When I’m with Arley’s boys we forget the dust.
We are flying down the road in Arley’s car,
singing,
laying our voices on top of the
beat Miller Rice plays on the back of Arley’s seat,
and sometimes, Vera, up front, chirps crazy notes
with no words
and the sounds she makes seem just about amazing.
It’s being part of all that,
being part of Arley’s crowd I like so much,
being on the road,
being somewhere new and interesting.
We have a fine time.
And they let me play piano, too.
June 1934
Quarter inch of rain
is nothing to complain about.
It’ll help the plants above ground,
and start the new seeds growing.
That quarter inch of rain did wonders for Ma, too,
who is ripe as a melon these days.
She has nothing to say to anyone anymore,
except how she aches for rain,
at breakfast,
at dinner,
all day,
all night,
she aches for rain.
Today, she stood out in the drizzle
hidden from the road,
and from Daddy,
and she thought from me,
but I could see her from the barn,
she was bare as a pear,
raindrops
sliding down her skin,
leaving traces of mud on her face and her long back,
trickling dark and light paths,
slow tracks of wet dust down the bulge of her belly.

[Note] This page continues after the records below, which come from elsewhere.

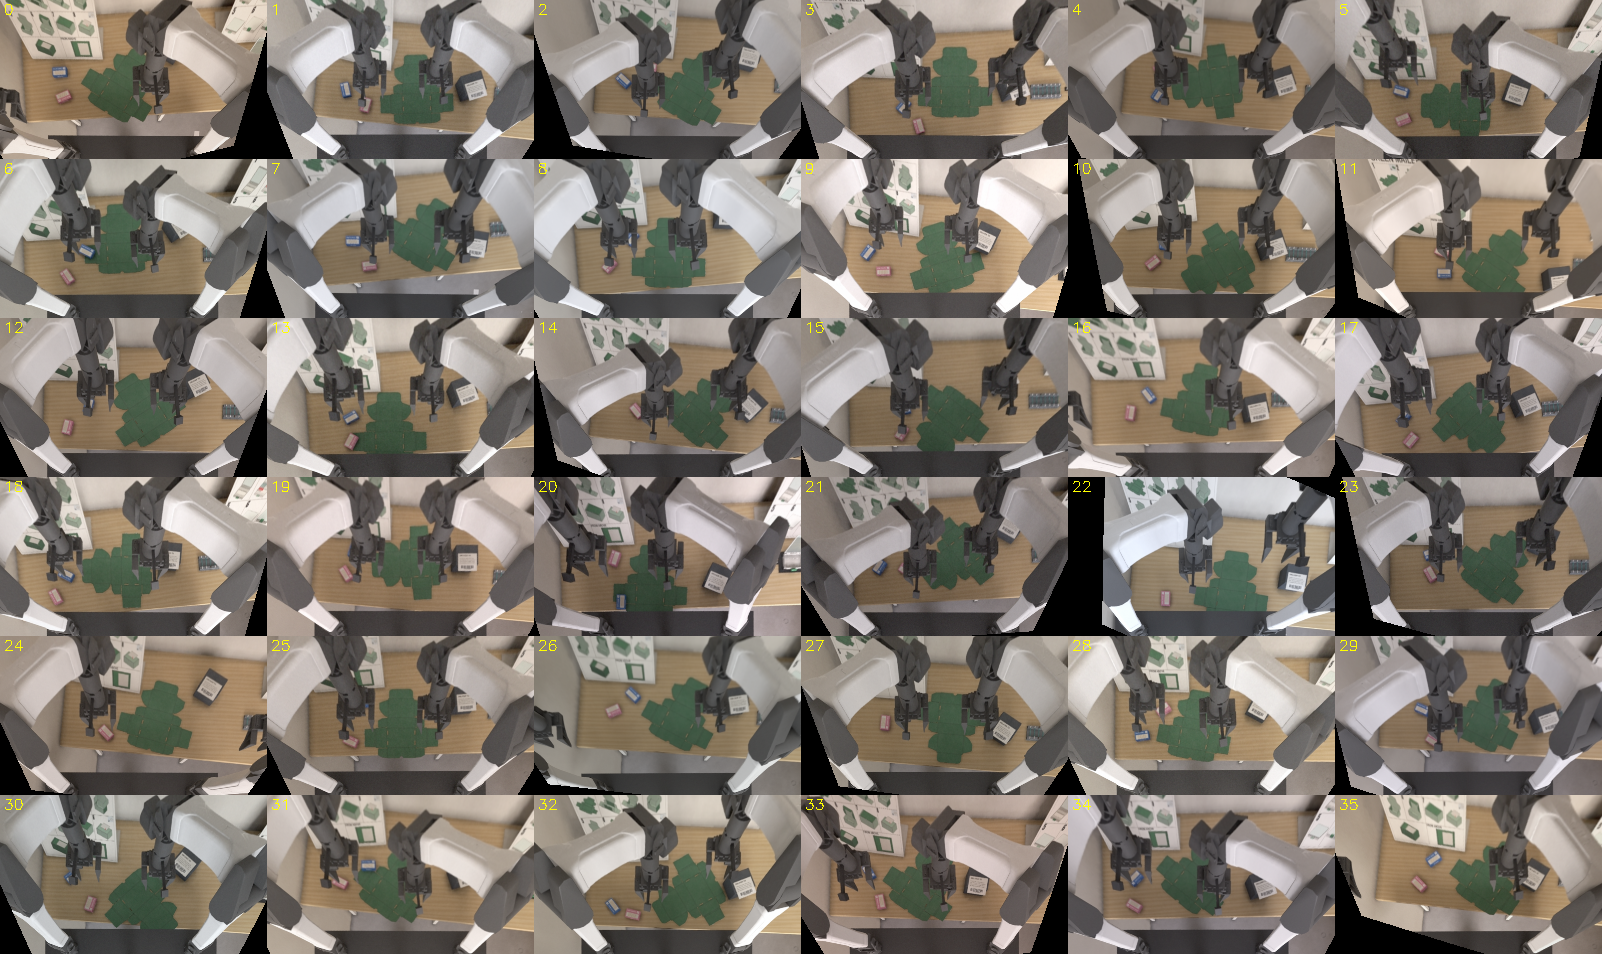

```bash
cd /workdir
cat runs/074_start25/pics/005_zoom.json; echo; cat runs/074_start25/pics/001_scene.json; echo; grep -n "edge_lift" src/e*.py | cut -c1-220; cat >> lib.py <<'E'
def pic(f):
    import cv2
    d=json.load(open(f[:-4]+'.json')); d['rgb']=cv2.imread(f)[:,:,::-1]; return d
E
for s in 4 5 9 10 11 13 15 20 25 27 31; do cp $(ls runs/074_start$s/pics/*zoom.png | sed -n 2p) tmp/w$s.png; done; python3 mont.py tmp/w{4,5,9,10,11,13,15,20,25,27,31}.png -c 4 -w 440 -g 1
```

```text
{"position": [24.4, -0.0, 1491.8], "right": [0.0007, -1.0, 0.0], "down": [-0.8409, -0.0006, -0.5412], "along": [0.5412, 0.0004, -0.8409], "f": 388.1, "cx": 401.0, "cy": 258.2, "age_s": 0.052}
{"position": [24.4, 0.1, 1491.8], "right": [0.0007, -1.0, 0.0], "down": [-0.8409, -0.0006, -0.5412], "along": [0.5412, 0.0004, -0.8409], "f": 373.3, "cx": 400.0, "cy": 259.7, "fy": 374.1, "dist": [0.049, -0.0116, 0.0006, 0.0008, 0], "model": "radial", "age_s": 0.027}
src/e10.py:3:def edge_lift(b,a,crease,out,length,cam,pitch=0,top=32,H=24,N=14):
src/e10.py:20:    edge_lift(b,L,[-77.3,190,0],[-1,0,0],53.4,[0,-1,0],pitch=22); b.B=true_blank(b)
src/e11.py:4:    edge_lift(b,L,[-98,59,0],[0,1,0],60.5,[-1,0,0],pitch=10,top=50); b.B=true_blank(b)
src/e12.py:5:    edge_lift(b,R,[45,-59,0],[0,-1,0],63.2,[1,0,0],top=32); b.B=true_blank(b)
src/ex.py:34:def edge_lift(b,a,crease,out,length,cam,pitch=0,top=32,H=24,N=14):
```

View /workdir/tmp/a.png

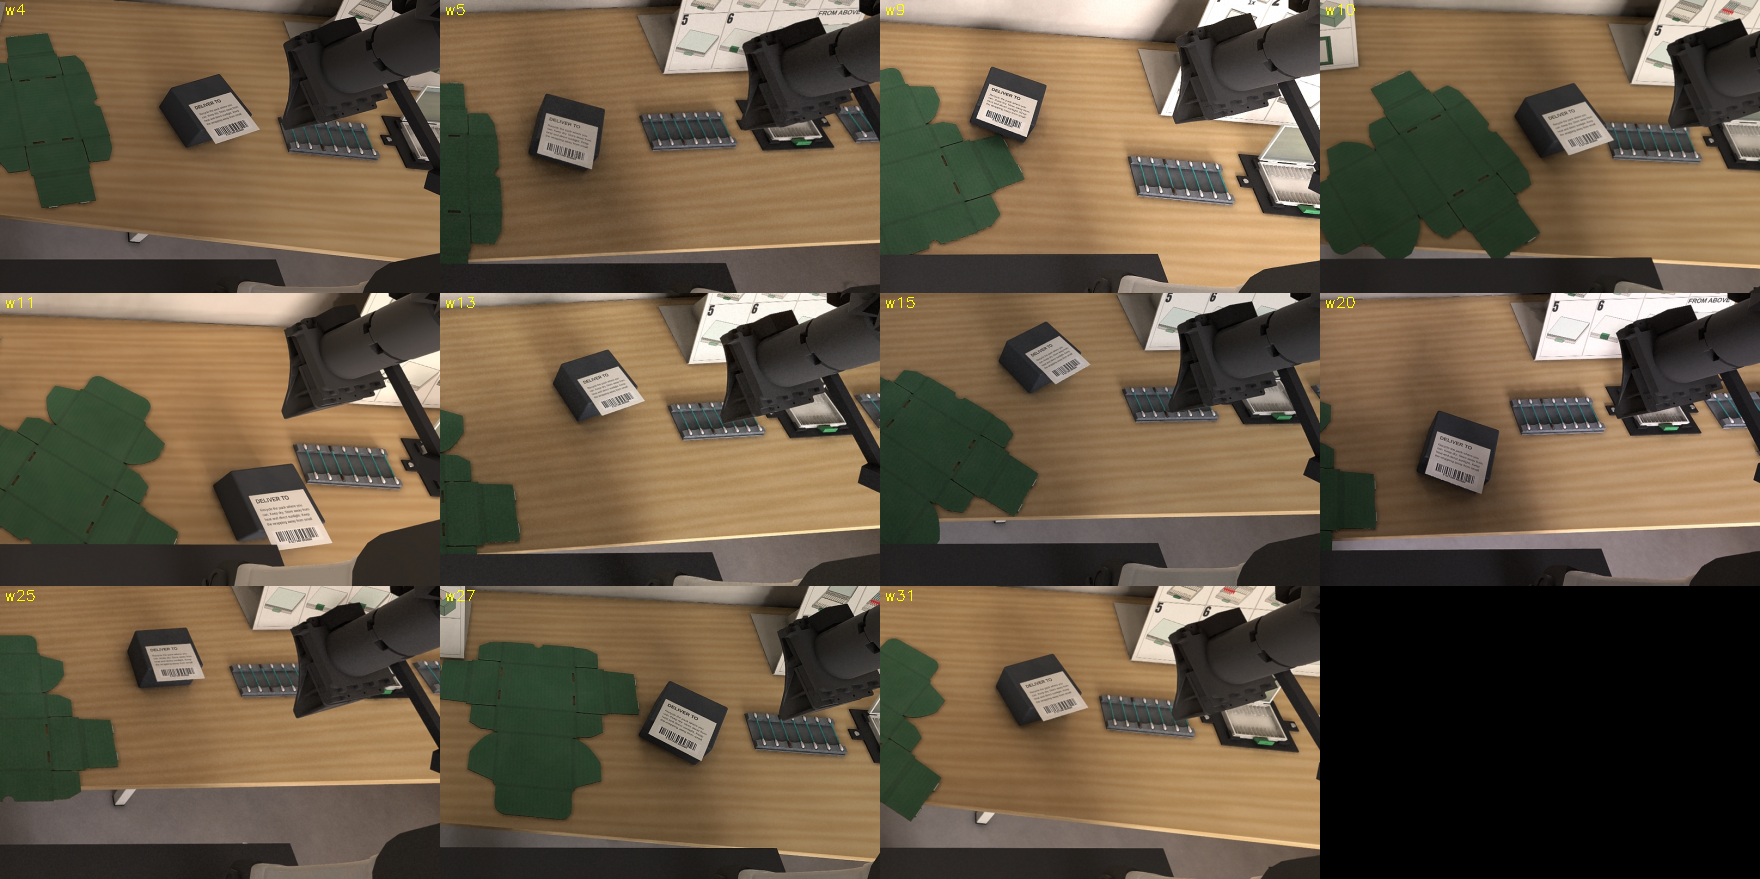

My dazzling ma, round and ripe and striped
like a melon.
July 1934
While the dust blew
down our road,
against our house,
across our fields,
up in Canada
a lady named Elzire Dionne
gave birth to five baby girls
all at once.
I looked at Ma,
so pregnant with one baby.
“Can you imagine five?” I said.
Ma lowered herself into a chair.
Tears dropping on her tight stretched belly,
she wept
just to think of it.
July 1934
A boy came by the house today,
he asked for food.
He couldn’t pay anything, but Ma set him down
and gave him biscuits
and milk.
He offered to work for his meal,
Ma sent him out to see Daddy.
The boy and Daddy came back late in the afternoon.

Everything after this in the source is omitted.